I’m kidding about the whole Jake from Jesus thing… well, kind of…. not really! ??

It’s been the joke here lately, that I’m looking for Jake & not just any Jake, Jake from Jesus! We’ve made a lot of jokes about this guy lately, but regardless of who he is or where he is, or what we may say about him, Jake from Jesus completely changed my life the other day.

I had just fully committed to going on the Word Race and paid my first deposit. It was way more than I had to pay, but I truly felt God telling me to do it. Once it was paid, the peace I had been feeling started to fade away a little bit. I sat there in my class and quietly questioned the Lord as fears began to fill my head! God, can I really afford this? Are you sure you’re going to provide? Can I really take a year away from my life and go on the mission field…. for a year?
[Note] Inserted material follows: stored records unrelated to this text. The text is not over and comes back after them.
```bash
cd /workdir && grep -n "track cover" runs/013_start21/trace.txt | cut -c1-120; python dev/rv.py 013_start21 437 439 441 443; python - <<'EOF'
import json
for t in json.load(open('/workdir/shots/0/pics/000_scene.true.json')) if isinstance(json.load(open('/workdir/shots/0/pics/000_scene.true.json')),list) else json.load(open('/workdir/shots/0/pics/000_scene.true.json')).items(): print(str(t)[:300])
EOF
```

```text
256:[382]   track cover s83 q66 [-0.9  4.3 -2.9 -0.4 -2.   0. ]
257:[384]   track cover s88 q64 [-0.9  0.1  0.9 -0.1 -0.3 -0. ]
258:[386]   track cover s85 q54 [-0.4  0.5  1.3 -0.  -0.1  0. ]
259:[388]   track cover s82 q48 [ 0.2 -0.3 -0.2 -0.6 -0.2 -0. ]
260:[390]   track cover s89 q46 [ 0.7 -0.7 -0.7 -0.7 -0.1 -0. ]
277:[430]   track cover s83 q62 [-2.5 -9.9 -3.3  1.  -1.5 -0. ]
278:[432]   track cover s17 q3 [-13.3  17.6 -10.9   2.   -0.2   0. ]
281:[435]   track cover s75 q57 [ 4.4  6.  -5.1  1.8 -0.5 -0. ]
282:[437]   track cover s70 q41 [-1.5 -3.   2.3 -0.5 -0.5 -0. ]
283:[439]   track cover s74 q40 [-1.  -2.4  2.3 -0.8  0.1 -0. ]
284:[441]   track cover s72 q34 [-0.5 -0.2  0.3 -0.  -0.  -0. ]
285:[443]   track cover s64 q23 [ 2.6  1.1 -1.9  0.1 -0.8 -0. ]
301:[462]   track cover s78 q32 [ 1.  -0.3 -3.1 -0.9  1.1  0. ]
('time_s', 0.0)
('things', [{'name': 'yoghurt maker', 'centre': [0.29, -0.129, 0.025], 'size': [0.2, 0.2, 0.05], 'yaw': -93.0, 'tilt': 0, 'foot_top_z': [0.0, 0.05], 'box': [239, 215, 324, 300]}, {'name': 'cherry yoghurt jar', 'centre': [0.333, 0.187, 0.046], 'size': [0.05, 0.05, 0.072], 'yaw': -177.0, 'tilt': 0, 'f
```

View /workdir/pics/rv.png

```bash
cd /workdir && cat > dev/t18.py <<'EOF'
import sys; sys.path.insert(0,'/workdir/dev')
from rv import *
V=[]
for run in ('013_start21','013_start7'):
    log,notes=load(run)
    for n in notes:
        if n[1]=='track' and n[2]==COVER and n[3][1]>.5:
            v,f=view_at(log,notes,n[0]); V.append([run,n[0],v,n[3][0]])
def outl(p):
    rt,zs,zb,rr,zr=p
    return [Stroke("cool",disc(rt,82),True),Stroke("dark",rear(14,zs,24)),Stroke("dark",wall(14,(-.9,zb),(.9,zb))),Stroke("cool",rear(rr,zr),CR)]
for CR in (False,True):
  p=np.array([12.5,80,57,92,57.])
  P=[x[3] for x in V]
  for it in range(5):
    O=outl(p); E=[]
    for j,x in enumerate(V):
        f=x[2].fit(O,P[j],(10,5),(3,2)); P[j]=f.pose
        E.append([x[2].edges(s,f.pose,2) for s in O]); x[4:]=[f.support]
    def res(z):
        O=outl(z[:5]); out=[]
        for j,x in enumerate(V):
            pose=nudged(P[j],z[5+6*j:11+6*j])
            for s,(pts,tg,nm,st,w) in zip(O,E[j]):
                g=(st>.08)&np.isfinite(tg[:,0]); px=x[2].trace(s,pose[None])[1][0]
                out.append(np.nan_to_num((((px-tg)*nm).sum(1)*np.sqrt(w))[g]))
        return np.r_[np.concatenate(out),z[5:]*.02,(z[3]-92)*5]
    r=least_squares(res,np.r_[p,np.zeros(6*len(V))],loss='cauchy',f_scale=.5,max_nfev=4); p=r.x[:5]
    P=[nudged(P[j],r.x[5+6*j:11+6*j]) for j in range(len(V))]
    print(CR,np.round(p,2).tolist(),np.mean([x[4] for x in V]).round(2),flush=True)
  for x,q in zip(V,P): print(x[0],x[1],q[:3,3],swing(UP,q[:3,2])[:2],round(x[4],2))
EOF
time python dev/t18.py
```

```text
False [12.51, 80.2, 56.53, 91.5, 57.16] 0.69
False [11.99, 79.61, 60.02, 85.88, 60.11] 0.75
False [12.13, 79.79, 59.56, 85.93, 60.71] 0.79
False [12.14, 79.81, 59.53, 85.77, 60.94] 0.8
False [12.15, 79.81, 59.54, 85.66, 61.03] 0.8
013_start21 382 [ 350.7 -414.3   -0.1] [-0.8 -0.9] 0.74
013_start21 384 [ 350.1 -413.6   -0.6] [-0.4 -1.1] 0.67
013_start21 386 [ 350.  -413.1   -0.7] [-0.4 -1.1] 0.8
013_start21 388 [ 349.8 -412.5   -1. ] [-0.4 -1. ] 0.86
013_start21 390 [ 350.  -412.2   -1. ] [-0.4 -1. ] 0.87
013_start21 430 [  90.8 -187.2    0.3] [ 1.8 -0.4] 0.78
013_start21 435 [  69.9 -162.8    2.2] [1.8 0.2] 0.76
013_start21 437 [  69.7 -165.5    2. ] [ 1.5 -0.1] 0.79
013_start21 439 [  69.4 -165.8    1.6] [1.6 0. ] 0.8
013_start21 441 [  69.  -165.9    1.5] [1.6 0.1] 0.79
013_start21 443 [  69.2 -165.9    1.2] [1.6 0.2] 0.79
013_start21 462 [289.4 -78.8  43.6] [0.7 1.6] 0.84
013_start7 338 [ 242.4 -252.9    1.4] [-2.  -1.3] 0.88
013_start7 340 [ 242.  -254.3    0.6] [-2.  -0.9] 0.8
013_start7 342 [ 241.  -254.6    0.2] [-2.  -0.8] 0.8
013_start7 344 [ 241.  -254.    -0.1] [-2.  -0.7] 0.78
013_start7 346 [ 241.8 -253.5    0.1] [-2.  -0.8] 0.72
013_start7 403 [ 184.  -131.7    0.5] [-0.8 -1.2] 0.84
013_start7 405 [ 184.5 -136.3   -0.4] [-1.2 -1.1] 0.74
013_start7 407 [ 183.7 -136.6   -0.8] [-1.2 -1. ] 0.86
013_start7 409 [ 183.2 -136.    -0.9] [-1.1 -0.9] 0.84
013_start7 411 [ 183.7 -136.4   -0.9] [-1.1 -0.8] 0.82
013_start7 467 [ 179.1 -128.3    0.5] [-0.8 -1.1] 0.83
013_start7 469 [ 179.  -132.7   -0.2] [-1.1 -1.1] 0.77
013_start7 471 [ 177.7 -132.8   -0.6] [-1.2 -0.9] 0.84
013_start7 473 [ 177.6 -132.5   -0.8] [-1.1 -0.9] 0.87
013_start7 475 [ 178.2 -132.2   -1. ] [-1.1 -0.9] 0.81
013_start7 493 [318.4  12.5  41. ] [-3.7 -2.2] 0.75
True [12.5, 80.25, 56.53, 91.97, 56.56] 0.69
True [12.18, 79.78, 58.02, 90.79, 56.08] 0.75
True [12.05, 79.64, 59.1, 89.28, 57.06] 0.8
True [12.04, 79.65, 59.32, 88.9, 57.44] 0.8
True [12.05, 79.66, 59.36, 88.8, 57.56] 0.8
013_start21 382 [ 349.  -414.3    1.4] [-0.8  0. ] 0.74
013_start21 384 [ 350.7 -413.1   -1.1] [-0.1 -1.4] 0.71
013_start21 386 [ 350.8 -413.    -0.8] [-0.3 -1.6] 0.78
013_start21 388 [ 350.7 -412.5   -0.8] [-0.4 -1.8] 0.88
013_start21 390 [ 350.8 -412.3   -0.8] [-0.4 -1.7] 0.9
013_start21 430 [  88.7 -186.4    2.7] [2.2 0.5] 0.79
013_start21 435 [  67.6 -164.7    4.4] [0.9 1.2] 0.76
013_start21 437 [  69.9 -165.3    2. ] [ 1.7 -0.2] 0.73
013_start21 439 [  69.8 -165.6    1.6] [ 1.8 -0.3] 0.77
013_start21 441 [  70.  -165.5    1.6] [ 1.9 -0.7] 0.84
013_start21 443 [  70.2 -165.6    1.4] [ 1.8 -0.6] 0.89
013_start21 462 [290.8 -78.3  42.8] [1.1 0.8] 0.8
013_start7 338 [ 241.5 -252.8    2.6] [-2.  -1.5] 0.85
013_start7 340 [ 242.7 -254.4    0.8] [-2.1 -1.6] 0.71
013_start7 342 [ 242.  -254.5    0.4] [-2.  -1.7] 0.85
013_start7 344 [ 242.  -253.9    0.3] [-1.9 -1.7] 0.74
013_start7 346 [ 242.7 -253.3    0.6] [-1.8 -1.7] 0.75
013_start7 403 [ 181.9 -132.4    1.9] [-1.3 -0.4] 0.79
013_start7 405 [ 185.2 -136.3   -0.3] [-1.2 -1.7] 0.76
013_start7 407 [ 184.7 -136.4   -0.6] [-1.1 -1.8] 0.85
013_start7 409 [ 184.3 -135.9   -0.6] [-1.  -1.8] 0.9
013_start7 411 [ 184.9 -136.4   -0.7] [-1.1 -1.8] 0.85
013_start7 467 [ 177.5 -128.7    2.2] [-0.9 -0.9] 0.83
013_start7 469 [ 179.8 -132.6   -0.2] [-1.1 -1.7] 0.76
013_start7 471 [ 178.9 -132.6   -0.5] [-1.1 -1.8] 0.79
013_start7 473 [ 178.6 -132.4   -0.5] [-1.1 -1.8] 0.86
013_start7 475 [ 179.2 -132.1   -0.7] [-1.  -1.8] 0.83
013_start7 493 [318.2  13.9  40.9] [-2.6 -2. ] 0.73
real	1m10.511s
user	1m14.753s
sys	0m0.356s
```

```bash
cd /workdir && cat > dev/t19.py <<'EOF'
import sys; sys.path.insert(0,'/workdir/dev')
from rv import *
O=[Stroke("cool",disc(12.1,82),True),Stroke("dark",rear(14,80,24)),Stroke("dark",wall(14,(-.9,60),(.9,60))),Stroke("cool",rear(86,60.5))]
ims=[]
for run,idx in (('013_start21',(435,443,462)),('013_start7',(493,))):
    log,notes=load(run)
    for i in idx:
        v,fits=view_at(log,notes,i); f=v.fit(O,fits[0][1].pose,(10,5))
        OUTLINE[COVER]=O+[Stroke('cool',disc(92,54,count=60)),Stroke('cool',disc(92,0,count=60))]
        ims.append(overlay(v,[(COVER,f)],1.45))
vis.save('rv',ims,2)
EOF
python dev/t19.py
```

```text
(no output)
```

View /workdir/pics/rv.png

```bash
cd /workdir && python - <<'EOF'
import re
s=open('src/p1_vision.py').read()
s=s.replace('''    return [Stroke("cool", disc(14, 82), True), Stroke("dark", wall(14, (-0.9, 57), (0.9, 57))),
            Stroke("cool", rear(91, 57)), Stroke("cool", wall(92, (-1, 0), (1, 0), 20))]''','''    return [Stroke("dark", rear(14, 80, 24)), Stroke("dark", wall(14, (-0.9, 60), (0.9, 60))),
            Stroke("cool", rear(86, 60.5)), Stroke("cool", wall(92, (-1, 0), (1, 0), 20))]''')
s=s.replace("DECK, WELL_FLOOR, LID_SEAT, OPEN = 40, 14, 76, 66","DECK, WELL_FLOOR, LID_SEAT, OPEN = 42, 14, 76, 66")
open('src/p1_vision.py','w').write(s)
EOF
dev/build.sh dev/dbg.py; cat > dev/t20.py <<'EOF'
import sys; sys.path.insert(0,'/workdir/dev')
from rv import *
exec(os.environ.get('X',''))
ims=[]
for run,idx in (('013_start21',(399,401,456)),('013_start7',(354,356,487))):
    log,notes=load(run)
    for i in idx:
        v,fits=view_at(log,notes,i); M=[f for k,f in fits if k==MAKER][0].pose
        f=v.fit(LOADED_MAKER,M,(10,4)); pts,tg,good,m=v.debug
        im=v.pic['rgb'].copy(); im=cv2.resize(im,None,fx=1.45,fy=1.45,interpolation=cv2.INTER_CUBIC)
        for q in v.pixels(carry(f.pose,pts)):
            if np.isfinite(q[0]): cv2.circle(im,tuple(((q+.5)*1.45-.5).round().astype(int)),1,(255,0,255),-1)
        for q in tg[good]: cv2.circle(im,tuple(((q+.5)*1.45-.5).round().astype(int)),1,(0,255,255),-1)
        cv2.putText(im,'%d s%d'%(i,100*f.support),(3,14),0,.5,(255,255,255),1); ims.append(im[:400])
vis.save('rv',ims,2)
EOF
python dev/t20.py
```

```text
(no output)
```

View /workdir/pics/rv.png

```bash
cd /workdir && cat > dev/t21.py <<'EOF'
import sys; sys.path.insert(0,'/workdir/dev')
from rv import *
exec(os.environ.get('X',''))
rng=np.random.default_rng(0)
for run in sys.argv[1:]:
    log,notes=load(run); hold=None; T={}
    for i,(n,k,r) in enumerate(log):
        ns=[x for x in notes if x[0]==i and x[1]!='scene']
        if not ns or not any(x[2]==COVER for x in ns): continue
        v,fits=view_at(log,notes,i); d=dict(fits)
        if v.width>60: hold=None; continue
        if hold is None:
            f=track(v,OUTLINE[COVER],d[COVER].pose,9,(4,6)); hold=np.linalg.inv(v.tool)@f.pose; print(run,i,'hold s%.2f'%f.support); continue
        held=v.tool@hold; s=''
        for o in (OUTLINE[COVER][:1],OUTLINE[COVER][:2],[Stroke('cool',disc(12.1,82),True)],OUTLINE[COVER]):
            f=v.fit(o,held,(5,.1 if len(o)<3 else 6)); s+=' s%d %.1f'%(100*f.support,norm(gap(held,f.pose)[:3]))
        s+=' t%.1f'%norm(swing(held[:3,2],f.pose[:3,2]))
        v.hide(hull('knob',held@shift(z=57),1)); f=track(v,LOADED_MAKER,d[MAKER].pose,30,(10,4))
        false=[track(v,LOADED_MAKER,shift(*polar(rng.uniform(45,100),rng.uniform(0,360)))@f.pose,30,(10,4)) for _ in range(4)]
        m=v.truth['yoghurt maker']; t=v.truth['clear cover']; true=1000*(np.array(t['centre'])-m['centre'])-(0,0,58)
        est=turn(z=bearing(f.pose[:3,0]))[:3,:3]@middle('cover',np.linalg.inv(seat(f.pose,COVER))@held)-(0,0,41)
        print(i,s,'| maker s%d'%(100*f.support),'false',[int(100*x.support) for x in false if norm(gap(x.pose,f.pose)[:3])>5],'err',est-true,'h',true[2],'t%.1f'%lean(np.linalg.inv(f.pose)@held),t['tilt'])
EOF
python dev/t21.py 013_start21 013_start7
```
Am I able, even capable of doing the World Race and leaving everything behind for a year? & maybe the biggest question that wreck my heart, God did you really call me to this? God did I miss you?

The Lord has made it so clear to me in the days and weeks prior to finally committing that this is where He wanted me, yet the minute I submitted that first deposit and the money left my checking account fear set in. The last thing I want to do is travel the world, pay thousands of dollars, and serve people in His name, if that isn’t actually where He wanted me to be. The fear of missing God on this wrecked my heart and mind.

Once class was dismissed and I left the room, I started walking down the hall. When a young man approached me. He looked at me and simply said he wasn’t sure why God had called him to do this, but he felt that God had. He looked at me and simply said whatever is going on in your life you can trust God. He has you! & after he said that he handed me $100 in cash!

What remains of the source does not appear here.